Magnum Hunter was able to grow its revenue 98% year over year to $84 million thanks to increased oil and gas production. That drove adjusted EBITDAX for the quarter to $38.5 million. However, its bottom line wasn't as good -- the company delivered an adjusted loss of $0.18 per share. At this stage of the game these numbers don't hold a lot of meaning because the company is more focused on growth than profits these days.

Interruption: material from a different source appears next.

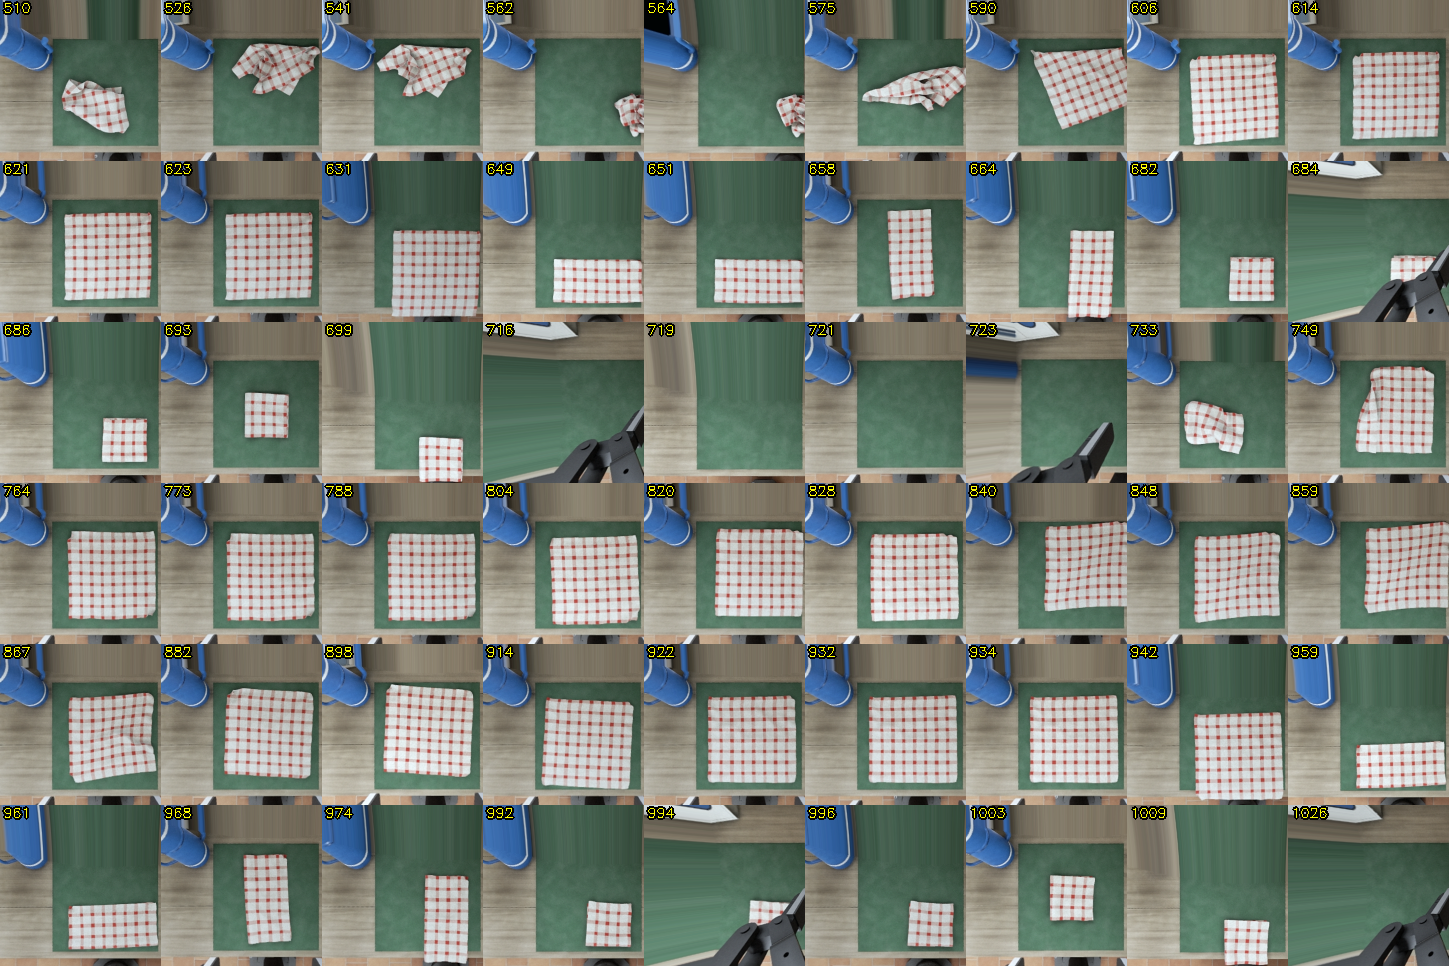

Speaking of profits, the company did record a one-time gain on the quarter of $151.3 million, or $0.89 per share, after it closed the sale of its Eagle Ford assets to Penn Virginia (NYSE:PVA). That sale marked the latest step in the company's build-to-sell model. Overall, Magnum Hunter was able to book quite the profit on its $400 million sale price for those assets. However, it was also a good deal for Penn Virginia; those acquisitions are much more valuable to it because of the synergies gained from the close proximity to its existing assets.
For the quarter, Magnum Hunter produced 15,942 barrels of oil equivalent per day, or BOE/d. However, the company faced temporary production shut-ins in Appalachia due to pipeline and liquid handling issues. Without these problems, production would have been 12% higher, or 17,814 BOE/d. Even with them, production was still 23% higher than last year. Higher production is the key area for Magnum Hunter right now -- that means it's doing a good job delivering even though it sold its Eagle Ford assets.
The company was able to resolve all its shut-in issues this past May -- a new pipeline is fully operational and so is Markwest's (NYSE:MWE) Mobley processing plant. The Mobley plant is important as it will enhance Magnum Hunter's ability to get its higher-valued liquids processed. The company should have more than enough takeaway and processing capacity so that shut-ins won't be a problem over the near term.
One thing that investors really do need to notice is that its big problem during the quarter is actually a net positive. The company said that it "experienced higher than anticipated NGLs present in its Marcellus production." That's actually fantastic news because natural gas liquids are worth more than dry natural gas. Overall, this enabled Magnum Hunter's production mix to move to 48% oil and liquids, which is up from 45% last quarter, and which over time will be much better on its bottom line.
A look ahead
Magnum Hunter expects to end the year with a production run rate of 23,000-25,000 BOE/d. That would equate to growth of more than 40% over the balance of the year as the company moves forward on its $300 million upstream capital program. However, it is important to note that most of that production won't come on line until the fourth quarter due to its use of pad drilling.
The only question is how much longer the company can keep up its pace of growth. It currently has just under $300 million of liquidity, while it is also planning to sell off some more pieces that it's been building through upcoming asset sales. Over the next two years the plan is to sell about $200 million in non-core assets as well as monetize its midstream assets. That should fund its growth over the next few years, but it still leaves a lot of question marks as to what the company will do after that, especially given that the trend within the industry is now to invest within cash flow.
Final Foolish thoughts
Magnum Hunter's capital plan is really starting to deliver results. While those results were held back this quarter due to some infrastructure issues, it was actually positive for Magnum Hunter because it's producing more liquids than it originally thought. However, its liquidity is still pretty tight which means that it has to sell assets to keep growing. That's a riskier model, which many of its peers are finding isn't working.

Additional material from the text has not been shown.